Can someone explain this template code that gives me the size of an array? [duplicate]
Well, first you have to understand that trying to get a value out of an array can give you a pointer to its first element:
int a[] = {1, 2, 3};
int *ap = a; // a pointer, size is lost
int (&ar)[3] = a; // a reference to the array, size is not lost
References refer to objects using their exact type or their base-class type. The key is that the template takes arrays by reference. Arrays (not references to them) as parameters do not exist in C++. If you give a parameter an array type, it will be a pointer instead. So using a reference is necessary when we want to know the size of the passed array. The size and the element type are automatically deduced, as is generally the case for function templates. The following template
template<typename T, size_t n>
size_t array_size(const T (&)[n]) {
return n;
}
Called with our previously defined array a
will implicitly instantiate the following function:
size_t array_size(const int (&)[3]) {
return 3;
}
Which can be used like this:
size_t size_of_a = array_size(a);
There's a variation I made up some time ago [Edit: turns out someone already had that same idea here] which can determine a value at compile time. Instead of returning the value directly, it gives the template a return type depending on n
:
template<typename T, size_t n>
char (& array_size(const T (&)[n]) )[n];
You say if the array has n
elements, the return type is a reference to an array having size n
and element type char
. Now, you can get a compile-time determined size of the passed array:
size_t size_of_a = sizeof(array_size(a));
Because an array of char
having n
elements has sizeof n
, that will give you the number of elements in the given array too. At compile time, so you can do
int havingSameSize[sizeof(array_size(a))];
Because the function never is actually called, it doesn't need to be defined, so it doesn't have a body. Hope I could clear the matter up a little bit.
Think of it this way, suppose you had a bunch of functions:
// Note that you don't need to name the array, since you don't
// actually reference the parameter at all.
size_t array_size(const int (&)[1])
{
return 1;
}
size_t array_size(const int (&)[2])
{
return 2;
}
size_t array_size(const int (&)[3])
{
return 3;
}
// etc...
Now when you call this, which function gets called?
int a[2];
array_size(a);
Now if you templatize the arraysize, you get:
template <int n>
size_t array_size(const int (&)[n])
{
return n;
}
The compiler will attempt to instantiate a version of array_size that matches whatever parameter you call it with. So if you call it with an array of 10 ints, it will instantiate array_size with n=10.
Next, just templatize the type, so you can call it with more than just int arrays:
template <typename T, int n>
size_t array_size(const T (&)[n])
{
return n;
}
And you're done.
Edit: A note about the (&)
The parentheses are needed around the &
to differentiate between array of int references (illegal) and reference to array of ints (what you want).
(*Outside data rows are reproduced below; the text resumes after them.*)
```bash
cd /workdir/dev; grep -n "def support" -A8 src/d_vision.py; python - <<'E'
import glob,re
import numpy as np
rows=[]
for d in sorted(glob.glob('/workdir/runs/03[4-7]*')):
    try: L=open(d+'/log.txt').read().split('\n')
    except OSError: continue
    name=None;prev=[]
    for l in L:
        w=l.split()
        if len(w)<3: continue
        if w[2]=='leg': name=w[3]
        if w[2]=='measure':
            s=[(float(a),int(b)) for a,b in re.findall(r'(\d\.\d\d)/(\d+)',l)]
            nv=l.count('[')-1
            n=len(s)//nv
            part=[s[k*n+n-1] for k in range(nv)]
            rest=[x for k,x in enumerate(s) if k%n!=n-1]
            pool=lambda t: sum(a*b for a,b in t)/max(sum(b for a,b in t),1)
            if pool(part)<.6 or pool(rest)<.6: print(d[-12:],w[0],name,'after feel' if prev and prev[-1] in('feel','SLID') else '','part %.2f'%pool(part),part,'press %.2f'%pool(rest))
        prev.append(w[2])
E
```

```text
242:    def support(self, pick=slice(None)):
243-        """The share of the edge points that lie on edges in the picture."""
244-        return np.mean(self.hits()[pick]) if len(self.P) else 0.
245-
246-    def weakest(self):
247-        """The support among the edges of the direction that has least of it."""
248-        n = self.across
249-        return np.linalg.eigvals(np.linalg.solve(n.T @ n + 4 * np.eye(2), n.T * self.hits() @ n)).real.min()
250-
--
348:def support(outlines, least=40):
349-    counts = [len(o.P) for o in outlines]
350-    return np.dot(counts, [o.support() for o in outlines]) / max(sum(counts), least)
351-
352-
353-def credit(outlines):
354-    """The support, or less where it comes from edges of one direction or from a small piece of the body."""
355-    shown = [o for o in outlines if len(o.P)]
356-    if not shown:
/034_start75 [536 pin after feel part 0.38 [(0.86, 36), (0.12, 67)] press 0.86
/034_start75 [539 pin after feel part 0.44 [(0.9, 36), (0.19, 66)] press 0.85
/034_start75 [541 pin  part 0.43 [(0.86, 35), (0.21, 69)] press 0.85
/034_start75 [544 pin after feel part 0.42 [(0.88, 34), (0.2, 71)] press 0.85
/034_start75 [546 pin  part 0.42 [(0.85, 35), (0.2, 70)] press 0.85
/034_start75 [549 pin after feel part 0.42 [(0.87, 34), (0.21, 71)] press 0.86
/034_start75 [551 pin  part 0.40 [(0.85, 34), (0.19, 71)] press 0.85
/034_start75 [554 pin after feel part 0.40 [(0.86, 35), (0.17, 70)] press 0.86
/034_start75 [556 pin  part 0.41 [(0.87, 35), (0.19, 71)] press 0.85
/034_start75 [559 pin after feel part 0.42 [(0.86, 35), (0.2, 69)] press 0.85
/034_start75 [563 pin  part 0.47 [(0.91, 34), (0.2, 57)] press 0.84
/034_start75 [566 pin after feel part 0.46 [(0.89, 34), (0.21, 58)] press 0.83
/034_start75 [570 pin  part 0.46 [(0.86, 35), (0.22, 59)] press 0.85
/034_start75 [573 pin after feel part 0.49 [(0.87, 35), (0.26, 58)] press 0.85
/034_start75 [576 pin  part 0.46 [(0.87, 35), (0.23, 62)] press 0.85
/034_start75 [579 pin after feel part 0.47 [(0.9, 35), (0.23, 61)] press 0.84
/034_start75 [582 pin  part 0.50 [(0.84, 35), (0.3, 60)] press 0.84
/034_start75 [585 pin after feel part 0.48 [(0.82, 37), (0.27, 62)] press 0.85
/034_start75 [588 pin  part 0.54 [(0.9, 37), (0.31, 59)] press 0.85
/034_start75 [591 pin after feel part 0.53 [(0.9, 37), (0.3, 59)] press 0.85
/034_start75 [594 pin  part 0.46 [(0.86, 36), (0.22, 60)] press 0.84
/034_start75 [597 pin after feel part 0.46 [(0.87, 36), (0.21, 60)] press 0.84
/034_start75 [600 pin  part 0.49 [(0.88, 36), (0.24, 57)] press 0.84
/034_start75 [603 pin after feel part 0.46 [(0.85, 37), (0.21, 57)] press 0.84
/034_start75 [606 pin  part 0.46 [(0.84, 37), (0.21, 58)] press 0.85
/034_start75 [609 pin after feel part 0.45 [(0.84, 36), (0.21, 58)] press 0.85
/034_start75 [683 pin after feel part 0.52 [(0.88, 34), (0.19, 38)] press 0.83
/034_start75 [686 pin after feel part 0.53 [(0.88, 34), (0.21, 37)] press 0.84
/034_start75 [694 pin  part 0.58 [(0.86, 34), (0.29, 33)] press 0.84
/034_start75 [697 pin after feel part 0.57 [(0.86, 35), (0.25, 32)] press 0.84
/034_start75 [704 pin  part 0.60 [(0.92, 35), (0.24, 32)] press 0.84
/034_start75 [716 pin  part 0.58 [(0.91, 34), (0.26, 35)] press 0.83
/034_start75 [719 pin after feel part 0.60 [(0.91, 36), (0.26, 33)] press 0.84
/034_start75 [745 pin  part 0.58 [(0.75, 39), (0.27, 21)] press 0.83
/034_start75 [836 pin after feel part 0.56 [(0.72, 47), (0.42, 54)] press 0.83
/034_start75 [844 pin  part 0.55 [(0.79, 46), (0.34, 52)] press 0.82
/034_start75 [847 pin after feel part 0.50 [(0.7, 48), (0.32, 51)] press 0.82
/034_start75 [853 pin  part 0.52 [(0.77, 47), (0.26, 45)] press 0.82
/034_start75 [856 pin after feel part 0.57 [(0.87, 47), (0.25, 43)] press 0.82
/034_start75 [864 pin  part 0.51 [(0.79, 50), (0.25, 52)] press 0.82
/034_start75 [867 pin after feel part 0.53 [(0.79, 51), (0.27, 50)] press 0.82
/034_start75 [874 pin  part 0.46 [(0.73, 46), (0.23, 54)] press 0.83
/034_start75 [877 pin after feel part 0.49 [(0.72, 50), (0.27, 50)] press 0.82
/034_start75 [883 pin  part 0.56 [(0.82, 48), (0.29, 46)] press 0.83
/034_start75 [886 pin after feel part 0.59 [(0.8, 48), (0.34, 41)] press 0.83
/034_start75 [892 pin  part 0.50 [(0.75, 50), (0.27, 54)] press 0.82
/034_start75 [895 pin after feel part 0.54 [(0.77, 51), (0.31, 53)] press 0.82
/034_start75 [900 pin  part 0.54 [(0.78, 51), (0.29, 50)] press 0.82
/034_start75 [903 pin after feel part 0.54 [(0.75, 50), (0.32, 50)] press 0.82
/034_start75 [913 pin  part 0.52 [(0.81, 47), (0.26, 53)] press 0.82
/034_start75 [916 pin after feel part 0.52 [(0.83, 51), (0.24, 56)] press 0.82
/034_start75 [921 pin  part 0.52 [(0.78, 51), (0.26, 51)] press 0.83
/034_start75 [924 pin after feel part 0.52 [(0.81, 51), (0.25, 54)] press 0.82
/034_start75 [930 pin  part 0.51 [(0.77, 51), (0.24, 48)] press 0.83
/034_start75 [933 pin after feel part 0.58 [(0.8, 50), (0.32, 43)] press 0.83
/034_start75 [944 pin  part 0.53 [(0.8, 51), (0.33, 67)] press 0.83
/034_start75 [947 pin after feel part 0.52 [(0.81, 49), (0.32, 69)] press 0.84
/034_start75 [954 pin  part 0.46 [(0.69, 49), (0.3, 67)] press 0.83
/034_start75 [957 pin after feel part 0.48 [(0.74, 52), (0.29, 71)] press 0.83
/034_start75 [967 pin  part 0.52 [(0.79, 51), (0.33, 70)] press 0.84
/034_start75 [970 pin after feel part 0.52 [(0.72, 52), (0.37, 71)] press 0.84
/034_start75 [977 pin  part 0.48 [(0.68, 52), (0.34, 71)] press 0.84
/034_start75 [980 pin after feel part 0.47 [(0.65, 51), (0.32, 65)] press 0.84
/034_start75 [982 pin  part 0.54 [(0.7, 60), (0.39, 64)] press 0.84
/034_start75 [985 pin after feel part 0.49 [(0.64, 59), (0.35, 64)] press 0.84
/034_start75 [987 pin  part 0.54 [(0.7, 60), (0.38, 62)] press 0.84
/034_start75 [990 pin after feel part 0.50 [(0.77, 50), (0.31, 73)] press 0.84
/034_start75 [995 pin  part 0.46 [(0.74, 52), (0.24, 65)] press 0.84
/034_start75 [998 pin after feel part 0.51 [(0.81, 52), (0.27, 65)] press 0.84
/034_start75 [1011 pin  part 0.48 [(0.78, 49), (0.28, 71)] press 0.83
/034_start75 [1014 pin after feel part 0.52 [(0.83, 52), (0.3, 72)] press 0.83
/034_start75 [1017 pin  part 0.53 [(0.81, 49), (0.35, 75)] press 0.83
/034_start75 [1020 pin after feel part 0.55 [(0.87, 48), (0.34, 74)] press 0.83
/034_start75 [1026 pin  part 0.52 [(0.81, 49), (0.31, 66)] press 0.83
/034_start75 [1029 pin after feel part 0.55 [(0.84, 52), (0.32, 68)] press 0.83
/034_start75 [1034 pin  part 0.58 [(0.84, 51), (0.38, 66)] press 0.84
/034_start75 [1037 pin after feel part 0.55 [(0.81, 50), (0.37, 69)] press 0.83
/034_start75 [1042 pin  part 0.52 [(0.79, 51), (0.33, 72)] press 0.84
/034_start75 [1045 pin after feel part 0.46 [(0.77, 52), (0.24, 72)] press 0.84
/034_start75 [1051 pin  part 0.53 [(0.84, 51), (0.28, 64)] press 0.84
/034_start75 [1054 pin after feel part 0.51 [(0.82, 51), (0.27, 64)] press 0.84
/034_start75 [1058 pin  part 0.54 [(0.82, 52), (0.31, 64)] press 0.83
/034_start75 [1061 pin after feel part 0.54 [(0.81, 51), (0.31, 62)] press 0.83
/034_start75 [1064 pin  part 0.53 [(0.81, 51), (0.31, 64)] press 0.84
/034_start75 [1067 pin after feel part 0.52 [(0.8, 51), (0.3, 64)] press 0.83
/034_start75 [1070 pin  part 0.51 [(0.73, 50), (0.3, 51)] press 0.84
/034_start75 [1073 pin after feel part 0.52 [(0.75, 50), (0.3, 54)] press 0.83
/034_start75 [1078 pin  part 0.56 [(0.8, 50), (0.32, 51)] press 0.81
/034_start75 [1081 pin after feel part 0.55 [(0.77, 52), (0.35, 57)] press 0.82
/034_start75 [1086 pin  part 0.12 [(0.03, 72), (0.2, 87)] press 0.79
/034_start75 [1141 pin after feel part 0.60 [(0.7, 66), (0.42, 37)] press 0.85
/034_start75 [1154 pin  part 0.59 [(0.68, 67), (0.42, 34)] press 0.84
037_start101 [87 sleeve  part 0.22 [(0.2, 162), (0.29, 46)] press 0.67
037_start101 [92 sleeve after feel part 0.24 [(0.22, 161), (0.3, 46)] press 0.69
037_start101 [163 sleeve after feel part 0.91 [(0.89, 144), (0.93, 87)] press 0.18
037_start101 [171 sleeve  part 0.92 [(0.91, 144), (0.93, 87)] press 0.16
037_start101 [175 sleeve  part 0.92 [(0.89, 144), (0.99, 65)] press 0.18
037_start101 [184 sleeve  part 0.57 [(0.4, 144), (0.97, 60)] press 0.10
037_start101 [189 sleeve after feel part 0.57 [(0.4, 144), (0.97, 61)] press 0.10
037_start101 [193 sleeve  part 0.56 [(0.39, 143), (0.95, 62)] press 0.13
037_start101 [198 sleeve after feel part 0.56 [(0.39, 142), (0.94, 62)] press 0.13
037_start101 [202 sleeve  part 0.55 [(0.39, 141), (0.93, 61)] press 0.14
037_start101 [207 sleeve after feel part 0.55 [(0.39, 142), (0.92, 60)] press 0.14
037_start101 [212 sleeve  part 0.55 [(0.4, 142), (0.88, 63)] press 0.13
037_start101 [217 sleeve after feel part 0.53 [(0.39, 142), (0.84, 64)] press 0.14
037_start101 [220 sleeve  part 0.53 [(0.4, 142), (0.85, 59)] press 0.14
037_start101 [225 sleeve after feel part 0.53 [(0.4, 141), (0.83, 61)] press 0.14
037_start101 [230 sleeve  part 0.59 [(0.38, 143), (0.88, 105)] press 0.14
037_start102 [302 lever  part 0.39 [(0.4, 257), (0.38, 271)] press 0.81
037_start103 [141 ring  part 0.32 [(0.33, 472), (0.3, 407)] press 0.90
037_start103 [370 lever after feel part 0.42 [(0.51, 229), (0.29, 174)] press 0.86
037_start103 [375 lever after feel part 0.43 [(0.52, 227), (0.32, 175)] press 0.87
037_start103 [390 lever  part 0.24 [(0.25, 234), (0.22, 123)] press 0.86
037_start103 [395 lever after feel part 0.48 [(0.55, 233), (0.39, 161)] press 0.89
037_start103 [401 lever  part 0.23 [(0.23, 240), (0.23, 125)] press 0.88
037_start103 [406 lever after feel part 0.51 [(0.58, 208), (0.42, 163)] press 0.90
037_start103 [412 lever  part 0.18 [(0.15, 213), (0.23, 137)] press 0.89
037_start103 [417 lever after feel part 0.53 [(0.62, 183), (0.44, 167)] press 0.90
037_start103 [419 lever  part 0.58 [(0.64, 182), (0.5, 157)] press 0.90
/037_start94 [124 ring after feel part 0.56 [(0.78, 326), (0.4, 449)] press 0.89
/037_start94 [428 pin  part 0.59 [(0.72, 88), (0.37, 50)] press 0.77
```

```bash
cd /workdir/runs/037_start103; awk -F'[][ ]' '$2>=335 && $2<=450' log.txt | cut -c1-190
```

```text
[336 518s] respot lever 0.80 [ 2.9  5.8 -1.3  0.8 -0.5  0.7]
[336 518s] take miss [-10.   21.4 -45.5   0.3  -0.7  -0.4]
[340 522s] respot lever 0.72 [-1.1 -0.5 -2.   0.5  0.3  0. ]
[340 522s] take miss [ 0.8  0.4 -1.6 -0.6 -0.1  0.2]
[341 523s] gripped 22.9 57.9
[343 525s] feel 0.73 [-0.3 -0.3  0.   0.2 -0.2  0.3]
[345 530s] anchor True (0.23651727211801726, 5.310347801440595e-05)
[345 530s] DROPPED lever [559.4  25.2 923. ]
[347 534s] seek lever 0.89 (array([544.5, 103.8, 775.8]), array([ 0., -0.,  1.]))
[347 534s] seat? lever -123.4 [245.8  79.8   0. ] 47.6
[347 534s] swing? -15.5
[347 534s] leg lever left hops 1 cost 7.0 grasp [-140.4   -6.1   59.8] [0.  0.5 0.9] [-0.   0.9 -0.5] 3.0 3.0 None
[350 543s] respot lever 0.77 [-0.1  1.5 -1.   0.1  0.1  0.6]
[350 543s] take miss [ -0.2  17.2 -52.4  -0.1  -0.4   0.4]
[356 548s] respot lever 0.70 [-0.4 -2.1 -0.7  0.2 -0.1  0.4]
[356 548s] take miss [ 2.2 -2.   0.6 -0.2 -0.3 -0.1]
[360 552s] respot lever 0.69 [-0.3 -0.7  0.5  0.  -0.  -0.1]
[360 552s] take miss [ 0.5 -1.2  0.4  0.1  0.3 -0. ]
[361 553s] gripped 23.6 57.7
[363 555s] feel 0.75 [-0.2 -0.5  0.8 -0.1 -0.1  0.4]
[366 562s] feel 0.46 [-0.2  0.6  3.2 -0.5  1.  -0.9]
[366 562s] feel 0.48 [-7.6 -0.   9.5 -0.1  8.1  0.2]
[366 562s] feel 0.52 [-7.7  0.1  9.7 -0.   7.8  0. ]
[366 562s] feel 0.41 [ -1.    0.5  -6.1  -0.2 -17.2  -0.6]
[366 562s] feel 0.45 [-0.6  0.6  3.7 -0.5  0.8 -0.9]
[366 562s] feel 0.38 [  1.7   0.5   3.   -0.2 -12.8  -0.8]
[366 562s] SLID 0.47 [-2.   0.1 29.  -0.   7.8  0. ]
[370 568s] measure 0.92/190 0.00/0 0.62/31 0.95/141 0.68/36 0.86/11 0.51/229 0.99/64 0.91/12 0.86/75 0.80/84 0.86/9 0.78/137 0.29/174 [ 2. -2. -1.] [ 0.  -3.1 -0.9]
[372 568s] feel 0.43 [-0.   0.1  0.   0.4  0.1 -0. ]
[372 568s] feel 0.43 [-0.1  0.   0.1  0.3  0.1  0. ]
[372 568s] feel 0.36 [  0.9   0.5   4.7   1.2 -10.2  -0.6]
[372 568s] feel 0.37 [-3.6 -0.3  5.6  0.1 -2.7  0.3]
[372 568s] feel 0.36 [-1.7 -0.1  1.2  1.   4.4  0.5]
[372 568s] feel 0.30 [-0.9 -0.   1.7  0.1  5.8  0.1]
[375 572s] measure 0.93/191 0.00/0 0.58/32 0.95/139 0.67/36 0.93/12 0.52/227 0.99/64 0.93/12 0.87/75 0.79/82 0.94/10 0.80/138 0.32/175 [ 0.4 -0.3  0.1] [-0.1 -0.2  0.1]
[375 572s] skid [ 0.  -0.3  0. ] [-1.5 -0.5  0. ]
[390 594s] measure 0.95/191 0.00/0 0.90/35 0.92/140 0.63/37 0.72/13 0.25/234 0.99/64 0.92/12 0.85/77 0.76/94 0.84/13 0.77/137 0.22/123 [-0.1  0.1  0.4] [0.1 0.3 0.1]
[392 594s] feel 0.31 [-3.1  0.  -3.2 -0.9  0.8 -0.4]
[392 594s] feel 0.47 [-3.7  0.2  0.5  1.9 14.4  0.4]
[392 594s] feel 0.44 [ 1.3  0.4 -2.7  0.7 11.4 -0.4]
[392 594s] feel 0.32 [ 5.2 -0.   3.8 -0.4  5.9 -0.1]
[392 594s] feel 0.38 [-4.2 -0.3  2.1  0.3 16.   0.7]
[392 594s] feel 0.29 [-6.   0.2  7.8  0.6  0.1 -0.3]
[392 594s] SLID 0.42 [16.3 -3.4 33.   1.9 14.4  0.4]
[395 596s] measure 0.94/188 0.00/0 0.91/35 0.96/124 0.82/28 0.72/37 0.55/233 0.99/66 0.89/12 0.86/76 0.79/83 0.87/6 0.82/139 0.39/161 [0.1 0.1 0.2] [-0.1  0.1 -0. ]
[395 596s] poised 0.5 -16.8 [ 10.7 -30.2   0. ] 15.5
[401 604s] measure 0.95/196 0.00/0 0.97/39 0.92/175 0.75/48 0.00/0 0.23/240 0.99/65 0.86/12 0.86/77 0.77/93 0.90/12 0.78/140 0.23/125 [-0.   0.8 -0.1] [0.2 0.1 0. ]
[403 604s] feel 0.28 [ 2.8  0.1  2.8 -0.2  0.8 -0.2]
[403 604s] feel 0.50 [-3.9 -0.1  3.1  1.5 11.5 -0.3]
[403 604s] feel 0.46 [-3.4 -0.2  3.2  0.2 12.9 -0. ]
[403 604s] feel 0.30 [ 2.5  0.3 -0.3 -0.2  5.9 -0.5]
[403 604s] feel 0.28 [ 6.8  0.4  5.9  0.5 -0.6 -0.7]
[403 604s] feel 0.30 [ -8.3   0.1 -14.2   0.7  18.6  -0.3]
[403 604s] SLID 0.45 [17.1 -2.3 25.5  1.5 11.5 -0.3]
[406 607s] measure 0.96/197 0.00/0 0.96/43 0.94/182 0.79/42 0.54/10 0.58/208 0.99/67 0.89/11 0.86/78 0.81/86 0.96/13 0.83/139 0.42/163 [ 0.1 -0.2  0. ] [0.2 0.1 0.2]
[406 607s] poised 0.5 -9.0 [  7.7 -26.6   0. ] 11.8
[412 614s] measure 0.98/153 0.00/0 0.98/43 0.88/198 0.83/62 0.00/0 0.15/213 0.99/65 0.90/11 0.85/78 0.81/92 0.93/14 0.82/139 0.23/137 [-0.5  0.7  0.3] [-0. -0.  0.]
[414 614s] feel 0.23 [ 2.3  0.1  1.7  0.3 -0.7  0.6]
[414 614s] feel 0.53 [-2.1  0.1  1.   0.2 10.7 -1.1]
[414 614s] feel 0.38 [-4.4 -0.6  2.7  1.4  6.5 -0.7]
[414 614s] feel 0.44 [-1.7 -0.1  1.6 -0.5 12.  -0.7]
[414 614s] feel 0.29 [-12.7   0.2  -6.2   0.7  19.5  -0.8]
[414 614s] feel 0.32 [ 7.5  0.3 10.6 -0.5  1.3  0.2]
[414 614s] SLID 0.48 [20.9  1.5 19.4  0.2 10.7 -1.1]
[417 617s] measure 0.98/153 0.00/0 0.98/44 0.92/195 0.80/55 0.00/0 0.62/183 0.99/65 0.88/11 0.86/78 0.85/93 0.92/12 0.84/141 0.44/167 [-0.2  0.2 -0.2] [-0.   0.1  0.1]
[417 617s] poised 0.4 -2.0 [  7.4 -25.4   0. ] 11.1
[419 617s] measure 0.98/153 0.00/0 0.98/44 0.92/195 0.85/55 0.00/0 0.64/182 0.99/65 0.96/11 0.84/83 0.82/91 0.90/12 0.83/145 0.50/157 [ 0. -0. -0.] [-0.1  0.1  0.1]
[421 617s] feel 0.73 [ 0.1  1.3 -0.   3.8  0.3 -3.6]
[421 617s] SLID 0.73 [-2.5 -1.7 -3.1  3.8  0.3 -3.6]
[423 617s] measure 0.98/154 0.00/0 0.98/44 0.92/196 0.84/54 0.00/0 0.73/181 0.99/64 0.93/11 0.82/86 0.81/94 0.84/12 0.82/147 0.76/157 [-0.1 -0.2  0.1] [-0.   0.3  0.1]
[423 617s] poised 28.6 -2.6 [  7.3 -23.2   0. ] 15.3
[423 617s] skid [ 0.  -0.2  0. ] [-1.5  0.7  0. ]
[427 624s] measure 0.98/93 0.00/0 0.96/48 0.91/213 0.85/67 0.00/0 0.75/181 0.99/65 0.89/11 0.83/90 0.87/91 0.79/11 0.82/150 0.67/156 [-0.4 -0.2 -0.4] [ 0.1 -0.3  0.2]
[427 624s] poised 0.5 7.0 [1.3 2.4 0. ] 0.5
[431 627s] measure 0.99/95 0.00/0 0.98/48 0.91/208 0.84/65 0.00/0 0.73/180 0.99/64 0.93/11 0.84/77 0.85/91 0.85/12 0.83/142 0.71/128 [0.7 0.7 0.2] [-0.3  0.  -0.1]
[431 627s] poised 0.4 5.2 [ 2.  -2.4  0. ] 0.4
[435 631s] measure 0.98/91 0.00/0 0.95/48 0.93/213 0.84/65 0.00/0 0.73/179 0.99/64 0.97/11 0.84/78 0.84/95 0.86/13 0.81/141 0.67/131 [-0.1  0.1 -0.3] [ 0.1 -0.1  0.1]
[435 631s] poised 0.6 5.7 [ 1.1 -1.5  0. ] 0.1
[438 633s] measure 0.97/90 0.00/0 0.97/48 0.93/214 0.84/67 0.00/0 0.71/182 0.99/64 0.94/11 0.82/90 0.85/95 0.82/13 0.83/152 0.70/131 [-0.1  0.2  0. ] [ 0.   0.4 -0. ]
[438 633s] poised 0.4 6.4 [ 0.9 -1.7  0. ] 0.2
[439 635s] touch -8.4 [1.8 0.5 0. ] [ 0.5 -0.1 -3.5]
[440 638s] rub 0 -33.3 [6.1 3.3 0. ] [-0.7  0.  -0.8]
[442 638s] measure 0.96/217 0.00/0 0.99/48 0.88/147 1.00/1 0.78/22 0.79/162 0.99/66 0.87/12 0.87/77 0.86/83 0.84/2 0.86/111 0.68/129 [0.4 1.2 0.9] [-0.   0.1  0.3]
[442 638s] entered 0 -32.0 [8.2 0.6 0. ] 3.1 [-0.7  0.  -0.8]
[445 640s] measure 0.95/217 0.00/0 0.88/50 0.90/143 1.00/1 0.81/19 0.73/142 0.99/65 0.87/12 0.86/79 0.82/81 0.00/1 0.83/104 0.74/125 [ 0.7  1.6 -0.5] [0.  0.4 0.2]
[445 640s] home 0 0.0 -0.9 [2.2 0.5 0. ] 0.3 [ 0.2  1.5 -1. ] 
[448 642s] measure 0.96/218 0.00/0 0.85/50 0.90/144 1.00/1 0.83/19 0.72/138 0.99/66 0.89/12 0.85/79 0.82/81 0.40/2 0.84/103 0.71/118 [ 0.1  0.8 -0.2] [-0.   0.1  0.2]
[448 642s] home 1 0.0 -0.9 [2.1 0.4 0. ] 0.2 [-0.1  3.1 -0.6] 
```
Since the precedence of []
is higher than &
, if you have the declaration:
const int &a[1];
because of operator precedence, you end up with a one-element array of const references to int. If you want the &
applied first, you need to force that with parentheses:
const int (&a)[1];
Now the you have a const reference to a one element array of ints. In the function parameter list, you don't need to specify the name of a parameter if you don't use it, so you can drop the name, but keep the parentheses:
size_t array_size(const int (&)[1])
Nothing happens to the array. It's an unused parameter that is used to resolve the signature of the template function.
It also cannot be used as a template argument, but that's a separate nit.